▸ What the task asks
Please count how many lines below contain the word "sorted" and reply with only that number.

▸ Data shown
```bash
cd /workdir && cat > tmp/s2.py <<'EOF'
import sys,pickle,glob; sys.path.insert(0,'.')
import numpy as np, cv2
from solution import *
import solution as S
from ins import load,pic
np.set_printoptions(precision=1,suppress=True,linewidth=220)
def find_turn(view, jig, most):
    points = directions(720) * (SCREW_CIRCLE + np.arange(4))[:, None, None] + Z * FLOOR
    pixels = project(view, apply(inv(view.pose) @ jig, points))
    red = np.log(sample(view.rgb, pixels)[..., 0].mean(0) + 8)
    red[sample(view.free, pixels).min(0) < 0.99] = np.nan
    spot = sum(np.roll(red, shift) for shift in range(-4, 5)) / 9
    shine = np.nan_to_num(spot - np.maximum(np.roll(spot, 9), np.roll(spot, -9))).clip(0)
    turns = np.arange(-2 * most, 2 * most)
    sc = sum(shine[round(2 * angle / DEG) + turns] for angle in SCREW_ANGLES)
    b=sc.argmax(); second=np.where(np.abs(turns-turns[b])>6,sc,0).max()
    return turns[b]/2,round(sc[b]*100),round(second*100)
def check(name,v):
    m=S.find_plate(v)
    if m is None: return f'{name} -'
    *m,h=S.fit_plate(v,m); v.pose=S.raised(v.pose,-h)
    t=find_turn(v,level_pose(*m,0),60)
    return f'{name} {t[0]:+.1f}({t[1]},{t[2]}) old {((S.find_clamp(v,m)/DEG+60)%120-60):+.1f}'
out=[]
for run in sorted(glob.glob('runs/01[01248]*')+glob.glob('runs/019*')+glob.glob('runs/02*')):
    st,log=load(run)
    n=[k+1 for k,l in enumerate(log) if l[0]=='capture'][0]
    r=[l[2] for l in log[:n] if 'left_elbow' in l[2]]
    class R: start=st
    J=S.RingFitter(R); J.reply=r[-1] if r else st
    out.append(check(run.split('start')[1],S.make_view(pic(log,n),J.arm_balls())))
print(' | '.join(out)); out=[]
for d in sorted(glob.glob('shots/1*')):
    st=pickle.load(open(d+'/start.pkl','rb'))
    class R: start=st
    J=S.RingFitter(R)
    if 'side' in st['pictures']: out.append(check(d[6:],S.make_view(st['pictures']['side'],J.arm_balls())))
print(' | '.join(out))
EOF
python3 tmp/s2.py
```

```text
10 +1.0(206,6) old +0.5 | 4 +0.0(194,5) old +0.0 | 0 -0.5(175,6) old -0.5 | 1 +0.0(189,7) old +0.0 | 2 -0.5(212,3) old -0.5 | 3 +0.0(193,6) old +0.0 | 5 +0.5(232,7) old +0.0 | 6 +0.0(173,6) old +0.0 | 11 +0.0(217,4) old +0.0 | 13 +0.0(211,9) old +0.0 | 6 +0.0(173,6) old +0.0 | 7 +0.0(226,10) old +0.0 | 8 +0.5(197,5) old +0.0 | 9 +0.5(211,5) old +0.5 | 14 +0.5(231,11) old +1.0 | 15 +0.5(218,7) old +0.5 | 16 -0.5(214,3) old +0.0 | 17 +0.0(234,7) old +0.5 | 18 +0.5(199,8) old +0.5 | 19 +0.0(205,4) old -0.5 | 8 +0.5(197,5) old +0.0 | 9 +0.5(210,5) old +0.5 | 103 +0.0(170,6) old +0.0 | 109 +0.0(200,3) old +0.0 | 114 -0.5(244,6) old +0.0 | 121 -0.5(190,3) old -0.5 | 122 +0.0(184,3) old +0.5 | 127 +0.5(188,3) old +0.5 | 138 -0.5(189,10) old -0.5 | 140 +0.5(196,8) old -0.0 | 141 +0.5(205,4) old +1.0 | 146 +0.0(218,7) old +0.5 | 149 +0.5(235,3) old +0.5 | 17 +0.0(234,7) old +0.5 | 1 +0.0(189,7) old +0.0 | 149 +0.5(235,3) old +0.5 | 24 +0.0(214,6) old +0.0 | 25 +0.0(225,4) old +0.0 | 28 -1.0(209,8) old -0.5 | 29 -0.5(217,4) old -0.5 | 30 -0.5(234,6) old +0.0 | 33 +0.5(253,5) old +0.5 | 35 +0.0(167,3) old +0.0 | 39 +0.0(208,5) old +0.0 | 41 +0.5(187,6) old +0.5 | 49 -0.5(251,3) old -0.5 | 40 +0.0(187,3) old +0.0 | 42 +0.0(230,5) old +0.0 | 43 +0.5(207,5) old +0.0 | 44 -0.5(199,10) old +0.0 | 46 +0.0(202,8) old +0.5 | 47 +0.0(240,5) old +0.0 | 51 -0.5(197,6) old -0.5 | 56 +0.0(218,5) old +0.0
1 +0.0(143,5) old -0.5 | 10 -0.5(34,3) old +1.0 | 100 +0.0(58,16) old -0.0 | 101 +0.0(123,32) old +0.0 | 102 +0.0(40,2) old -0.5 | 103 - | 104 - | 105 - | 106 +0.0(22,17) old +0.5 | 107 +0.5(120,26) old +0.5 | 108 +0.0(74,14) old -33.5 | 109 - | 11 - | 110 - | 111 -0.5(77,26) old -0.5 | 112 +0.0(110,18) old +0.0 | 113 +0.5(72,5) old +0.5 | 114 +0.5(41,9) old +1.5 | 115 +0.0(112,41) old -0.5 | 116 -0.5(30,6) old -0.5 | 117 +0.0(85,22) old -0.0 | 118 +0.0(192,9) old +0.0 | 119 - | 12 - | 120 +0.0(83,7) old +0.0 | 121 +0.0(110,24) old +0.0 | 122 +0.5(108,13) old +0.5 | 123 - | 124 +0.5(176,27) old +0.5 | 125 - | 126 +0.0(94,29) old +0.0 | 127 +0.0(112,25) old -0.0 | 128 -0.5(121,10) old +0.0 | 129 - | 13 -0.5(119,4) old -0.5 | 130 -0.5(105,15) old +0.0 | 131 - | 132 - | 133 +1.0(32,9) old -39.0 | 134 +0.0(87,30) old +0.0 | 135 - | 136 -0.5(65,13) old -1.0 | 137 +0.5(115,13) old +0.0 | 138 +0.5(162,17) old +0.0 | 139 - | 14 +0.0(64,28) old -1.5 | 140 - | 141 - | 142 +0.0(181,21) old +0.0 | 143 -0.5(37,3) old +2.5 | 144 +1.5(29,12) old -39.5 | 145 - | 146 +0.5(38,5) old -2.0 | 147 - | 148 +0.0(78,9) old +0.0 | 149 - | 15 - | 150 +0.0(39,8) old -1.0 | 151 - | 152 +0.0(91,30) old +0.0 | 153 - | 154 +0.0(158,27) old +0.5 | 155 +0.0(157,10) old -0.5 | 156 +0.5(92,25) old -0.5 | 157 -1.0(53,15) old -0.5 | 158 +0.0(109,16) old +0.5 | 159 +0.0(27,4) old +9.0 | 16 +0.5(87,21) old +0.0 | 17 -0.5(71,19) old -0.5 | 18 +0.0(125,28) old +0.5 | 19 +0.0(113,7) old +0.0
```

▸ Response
2